Medicina e ricerca

Settimana del cervello/ Casi di Ictus finalmente in calo: negli ultimi 20 anni -29%. Ricette e strategie

di Elio Agostini (direttore della Struttura complessa Neurologiae Stroke unit del Dipartimento di Neuroscienze, Ospedale Niguarda Ca’ Granda di Milano)

L’ictus cerebrale rappresenta un rilevante problema di salute pubblica, è la prima causa di disabilità, la seconda causa di demenza e la terza causa di morte nel mondo industrializzato. In Italia vi sono circa 200.000 nuovi ictus ogni anno e circa 1.000.000 di persone vivono con esiti invalidanti della malattia. Gli studi epidemiologici hanno individuato molteplici fattori che aumentano il rischio di ictus. Alcuni di questi fattori non possono essere modificati, principalmente l’età, ma costituiscono tuttavia importanti indicatori per definire le classi di rischio. Altri fattori sono modificabili con strategie non farmacologiche o farmacologiche. Il loro riconoscimento costituisce la base della prevenzione sia primaria sia secondaria dell’ictus. La prevenzione è un insieme di attività, azioni ed interventi attuati con il fine prioritario di promuovere e conservare lo stato di salute ed evitare l’insorgenza di malattie.

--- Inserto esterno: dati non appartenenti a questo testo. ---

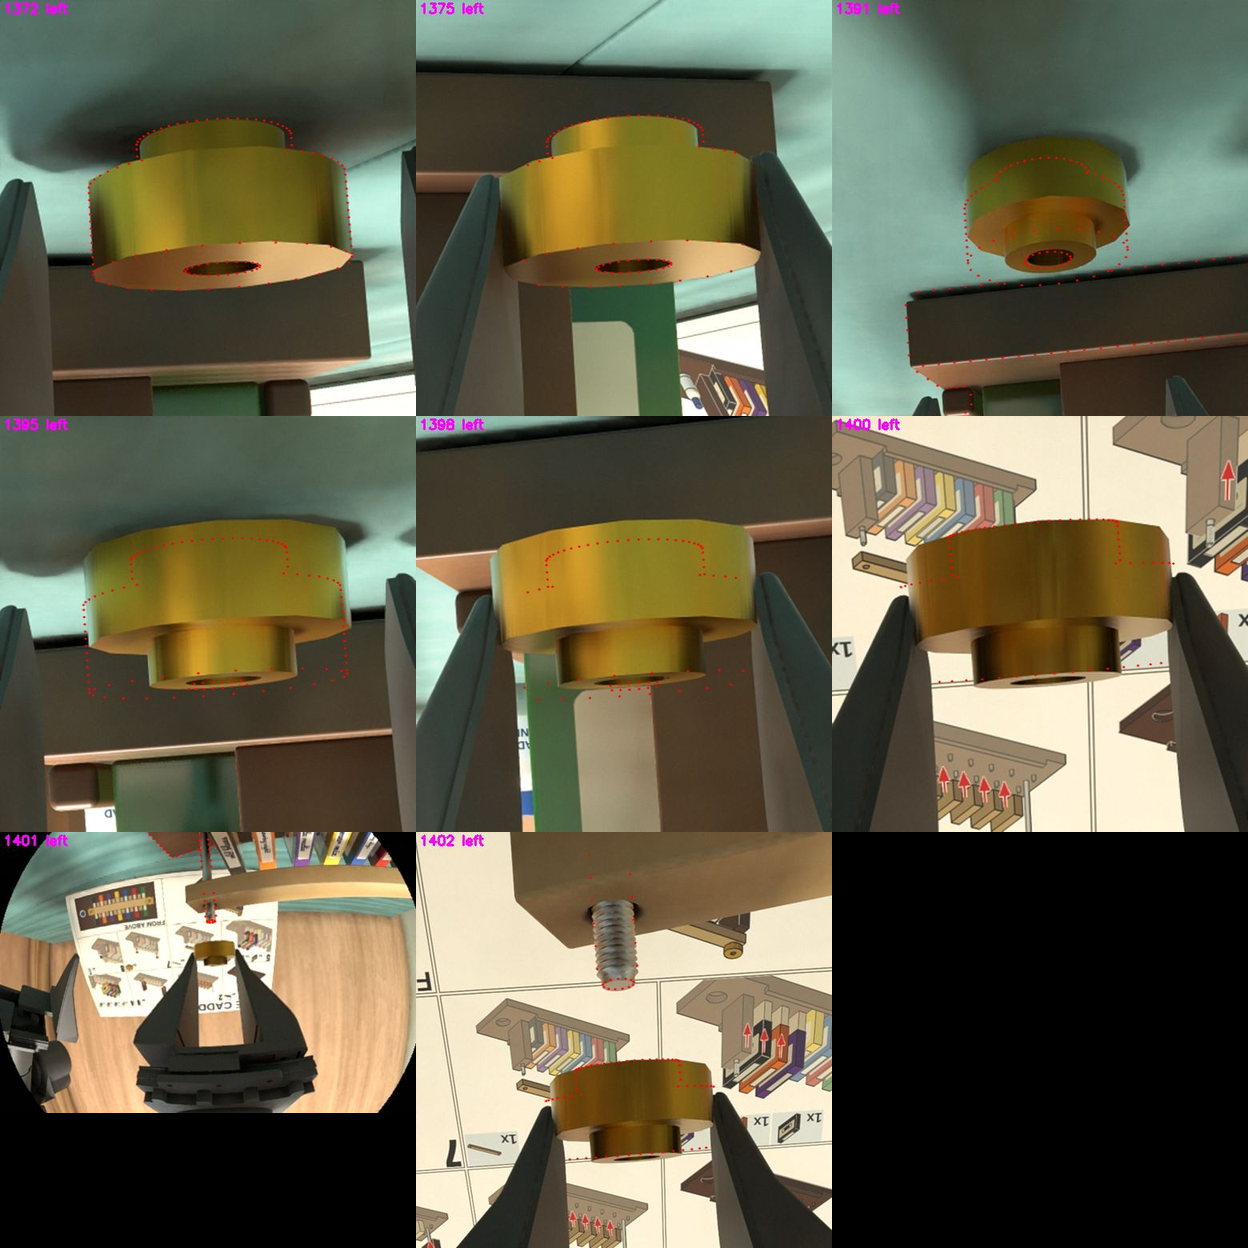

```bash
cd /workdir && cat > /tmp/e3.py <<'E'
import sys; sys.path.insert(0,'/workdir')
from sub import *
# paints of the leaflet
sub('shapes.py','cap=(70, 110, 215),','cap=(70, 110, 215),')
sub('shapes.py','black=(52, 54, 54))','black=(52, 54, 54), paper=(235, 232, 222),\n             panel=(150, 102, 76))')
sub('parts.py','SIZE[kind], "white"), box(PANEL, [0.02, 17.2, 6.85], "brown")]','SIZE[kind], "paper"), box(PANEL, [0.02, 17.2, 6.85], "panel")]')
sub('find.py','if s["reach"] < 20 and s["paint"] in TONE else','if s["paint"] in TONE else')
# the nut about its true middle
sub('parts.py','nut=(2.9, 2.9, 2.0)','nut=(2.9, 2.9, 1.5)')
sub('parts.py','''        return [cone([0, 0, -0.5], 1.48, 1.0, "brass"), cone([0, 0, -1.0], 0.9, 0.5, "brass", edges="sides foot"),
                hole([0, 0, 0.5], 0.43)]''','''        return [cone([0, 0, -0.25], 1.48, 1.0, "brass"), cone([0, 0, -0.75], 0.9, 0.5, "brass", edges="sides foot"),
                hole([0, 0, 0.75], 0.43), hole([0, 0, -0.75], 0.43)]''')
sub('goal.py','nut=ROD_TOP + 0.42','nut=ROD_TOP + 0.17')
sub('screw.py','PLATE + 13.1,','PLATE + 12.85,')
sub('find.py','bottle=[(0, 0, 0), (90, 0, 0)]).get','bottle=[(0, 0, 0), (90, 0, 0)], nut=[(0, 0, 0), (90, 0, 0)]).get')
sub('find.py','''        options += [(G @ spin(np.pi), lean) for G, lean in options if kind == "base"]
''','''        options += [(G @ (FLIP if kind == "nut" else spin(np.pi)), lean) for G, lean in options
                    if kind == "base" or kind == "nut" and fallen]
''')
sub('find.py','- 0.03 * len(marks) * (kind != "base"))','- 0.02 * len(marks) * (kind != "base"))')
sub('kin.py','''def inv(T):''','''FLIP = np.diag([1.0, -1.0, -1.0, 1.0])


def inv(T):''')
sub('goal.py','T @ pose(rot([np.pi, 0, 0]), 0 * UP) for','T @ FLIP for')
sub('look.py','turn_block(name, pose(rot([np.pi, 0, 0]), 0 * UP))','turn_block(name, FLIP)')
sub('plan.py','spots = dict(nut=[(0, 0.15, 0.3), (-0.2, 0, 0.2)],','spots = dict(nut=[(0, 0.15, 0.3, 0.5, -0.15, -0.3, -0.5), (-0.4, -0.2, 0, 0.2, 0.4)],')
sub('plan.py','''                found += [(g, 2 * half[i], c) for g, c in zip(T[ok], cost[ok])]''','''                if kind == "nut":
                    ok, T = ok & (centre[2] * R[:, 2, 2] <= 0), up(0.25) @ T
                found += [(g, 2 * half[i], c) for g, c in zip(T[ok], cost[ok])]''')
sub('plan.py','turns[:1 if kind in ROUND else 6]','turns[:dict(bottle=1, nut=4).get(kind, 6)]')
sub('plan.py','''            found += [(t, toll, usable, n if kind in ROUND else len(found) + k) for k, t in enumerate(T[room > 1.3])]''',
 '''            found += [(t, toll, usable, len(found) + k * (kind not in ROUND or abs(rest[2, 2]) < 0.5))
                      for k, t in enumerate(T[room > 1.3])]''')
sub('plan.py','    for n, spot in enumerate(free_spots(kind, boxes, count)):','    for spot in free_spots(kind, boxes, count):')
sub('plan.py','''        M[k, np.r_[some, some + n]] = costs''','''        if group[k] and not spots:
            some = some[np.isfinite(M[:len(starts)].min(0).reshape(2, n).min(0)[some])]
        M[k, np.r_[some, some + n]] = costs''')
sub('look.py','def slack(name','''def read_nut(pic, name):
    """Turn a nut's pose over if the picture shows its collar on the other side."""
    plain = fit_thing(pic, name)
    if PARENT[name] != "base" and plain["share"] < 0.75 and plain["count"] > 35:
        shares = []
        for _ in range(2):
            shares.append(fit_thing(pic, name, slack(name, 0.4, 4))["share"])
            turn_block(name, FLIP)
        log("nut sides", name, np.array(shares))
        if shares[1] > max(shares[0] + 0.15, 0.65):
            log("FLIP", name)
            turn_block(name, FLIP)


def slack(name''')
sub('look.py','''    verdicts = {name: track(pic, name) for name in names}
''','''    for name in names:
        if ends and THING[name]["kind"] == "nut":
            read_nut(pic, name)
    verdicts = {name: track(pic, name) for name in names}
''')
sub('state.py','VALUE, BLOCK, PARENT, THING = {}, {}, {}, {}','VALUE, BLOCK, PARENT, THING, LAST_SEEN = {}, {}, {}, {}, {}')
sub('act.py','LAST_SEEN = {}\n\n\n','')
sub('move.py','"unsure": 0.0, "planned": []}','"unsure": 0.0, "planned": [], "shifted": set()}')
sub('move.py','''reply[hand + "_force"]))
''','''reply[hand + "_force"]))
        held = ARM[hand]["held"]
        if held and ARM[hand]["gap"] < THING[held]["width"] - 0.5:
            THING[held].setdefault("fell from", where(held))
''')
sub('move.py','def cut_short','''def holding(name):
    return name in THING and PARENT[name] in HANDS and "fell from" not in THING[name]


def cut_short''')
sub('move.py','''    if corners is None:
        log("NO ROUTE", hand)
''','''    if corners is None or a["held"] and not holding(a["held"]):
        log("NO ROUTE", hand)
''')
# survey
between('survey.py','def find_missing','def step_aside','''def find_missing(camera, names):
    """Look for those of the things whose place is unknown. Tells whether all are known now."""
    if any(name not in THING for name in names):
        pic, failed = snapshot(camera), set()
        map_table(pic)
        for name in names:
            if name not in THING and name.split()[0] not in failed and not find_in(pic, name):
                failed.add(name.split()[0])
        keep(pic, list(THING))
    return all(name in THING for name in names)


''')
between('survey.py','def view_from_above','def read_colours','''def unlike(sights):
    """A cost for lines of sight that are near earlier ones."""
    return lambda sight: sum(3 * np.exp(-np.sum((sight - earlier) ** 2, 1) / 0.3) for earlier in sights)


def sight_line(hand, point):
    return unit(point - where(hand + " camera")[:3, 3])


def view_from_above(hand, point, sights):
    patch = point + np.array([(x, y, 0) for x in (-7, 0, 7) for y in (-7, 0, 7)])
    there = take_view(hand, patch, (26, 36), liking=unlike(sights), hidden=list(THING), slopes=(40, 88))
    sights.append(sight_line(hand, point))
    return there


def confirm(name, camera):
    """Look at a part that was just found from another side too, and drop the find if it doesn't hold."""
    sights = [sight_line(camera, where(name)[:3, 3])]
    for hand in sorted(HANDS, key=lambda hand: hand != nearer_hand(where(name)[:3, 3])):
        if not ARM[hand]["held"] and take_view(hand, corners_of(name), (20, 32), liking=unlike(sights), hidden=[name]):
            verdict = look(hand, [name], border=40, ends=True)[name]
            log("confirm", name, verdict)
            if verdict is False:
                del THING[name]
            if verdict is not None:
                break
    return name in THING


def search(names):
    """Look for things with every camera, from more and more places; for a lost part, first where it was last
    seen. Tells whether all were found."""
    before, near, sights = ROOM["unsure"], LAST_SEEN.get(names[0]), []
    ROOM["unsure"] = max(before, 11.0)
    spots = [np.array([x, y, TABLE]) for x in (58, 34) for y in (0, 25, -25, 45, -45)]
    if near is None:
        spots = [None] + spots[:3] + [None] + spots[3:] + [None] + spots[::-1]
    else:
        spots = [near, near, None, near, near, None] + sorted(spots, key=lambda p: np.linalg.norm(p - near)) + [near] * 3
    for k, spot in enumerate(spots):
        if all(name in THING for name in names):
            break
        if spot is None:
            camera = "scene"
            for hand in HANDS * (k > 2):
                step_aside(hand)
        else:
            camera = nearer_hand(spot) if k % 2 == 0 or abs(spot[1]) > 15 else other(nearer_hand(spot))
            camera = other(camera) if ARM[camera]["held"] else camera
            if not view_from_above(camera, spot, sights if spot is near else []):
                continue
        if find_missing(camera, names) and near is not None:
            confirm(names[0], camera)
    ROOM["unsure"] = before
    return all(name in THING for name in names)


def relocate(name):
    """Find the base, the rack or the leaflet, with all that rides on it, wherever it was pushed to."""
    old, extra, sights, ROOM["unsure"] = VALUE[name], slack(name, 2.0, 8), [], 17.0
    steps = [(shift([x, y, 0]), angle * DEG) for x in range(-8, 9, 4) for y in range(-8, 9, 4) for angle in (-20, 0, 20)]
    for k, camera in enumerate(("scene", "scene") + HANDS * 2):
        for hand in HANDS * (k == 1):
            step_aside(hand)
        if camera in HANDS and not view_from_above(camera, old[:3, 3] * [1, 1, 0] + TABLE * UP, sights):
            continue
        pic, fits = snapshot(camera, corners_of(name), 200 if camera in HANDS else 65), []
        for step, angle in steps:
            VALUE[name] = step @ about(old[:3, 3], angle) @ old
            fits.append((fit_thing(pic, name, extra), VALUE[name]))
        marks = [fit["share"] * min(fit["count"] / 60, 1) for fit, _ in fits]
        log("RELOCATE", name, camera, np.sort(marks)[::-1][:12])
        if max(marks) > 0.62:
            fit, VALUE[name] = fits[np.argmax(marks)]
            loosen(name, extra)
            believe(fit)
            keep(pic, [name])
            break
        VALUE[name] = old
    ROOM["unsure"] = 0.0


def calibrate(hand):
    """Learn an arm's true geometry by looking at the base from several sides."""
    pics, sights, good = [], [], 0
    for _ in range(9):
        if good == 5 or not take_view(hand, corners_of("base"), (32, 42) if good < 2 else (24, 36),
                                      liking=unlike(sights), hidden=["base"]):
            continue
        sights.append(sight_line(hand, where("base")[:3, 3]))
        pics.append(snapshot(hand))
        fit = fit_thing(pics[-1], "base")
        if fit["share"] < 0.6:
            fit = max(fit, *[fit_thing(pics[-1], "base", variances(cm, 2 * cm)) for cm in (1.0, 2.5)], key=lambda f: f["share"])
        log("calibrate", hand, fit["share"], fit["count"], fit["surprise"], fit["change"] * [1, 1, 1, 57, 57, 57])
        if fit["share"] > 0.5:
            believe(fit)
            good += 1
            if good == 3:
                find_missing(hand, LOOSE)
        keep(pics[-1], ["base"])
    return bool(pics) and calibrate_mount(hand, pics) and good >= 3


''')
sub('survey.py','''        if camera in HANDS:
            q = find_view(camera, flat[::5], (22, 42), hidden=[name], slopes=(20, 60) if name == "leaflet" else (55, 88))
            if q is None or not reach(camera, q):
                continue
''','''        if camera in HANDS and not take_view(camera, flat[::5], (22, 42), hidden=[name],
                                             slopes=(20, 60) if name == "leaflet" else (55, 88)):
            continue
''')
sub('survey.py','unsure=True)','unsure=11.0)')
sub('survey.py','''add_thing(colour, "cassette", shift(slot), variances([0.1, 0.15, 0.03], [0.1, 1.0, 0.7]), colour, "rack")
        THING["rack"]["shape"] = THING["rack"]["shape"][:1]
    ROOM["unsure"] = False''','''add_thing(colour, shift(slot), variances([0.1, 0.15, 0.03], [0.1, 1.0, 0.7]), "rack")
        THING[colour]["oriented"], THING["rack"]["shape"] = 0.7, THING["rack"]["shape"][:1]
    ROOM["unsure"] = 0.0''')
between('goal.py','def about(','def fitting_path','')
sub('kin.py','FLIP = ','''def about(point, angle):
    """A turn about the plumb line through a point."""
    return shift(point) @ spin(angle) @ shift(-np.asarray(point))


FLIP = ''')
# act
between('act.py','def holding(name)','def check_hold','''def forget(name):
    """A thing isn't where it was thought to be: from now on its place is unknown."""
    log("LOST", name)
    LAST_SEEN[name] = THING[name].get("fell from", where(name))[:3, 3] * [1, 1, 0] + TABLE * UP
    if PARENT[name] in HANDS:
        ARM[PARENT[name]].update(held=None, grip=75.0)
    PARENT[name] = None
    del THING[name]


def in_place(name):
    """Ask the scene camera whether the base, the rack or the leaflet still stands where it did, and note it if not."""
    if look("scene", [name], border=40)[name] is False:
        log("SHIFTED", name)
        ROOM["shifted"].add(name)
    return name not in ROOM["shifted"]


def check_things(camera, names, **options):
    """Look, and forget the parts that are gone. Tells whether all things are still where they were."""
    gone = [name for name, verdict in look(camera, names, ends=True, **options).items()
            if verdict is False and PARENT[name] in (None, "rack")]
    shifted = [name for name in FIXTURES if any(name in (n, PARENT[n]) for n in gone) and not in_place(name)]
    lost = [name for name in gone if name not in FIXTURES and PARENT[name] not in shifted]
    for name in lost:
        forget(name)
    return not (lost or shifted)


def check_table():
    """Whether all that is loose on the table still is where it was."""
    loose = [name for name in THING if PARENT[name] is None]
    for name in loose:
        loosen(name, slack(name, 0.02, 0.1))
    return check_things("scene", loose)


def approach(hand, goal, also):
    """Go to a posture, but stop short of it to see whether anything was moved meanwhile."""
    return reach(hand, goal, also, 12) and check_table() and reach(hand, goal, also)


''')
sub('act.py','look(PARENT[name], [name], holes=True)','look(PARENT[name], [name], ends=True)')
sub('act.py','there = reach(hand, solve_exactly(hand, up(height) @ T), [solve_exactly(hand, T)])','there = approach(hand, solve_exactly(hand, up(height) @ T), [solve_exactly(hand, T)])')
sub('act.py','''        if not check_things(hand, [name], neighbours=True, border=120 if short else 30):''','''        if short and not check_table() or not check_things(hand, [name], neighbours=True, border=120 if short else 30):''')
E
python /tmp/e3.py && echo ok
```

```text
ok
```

Dati recenti sulla popolazione italiana indicano che negli ultimi vent’anni l’incidenza di primi ictus, sia ischemico che emorragico, è diminuita del 29 per cento. Tale riduzione è stata osservata nonostante un indice di invecchiamento della popolazione con età superiore ai 75 anni pari al 33 per cento. La riduzione dell’incidenza interessa in particolare gli ictus disabilitanti e fatali. La percentuale di mortalità a trenta giorni è invece rimasta la stessa. È plausibile comunque attribuire questa riduzione all’aumento e al miglioramento delle strategie preventive, a un miglior controllo dei fattori di rischio vascolare e al ruolo della chirurgia vascolare, anche per il considerevole numero di interventi chirurgici eseguiti per stenosi della carotide (dal 17,2% è passata al 17,8 per cento).

Prevenire è meglio che curare
Le strategie di prevenzione dell’ictus sono più efficaci se vengono attuate quando l’ictus non si è ancora manifestato ossia in soggetti “che stanno bene”. È consigliabile effettuare periodiche visite presso il proprio medico di base che provvederà a verificare il vostro profilo di rischio vascolare.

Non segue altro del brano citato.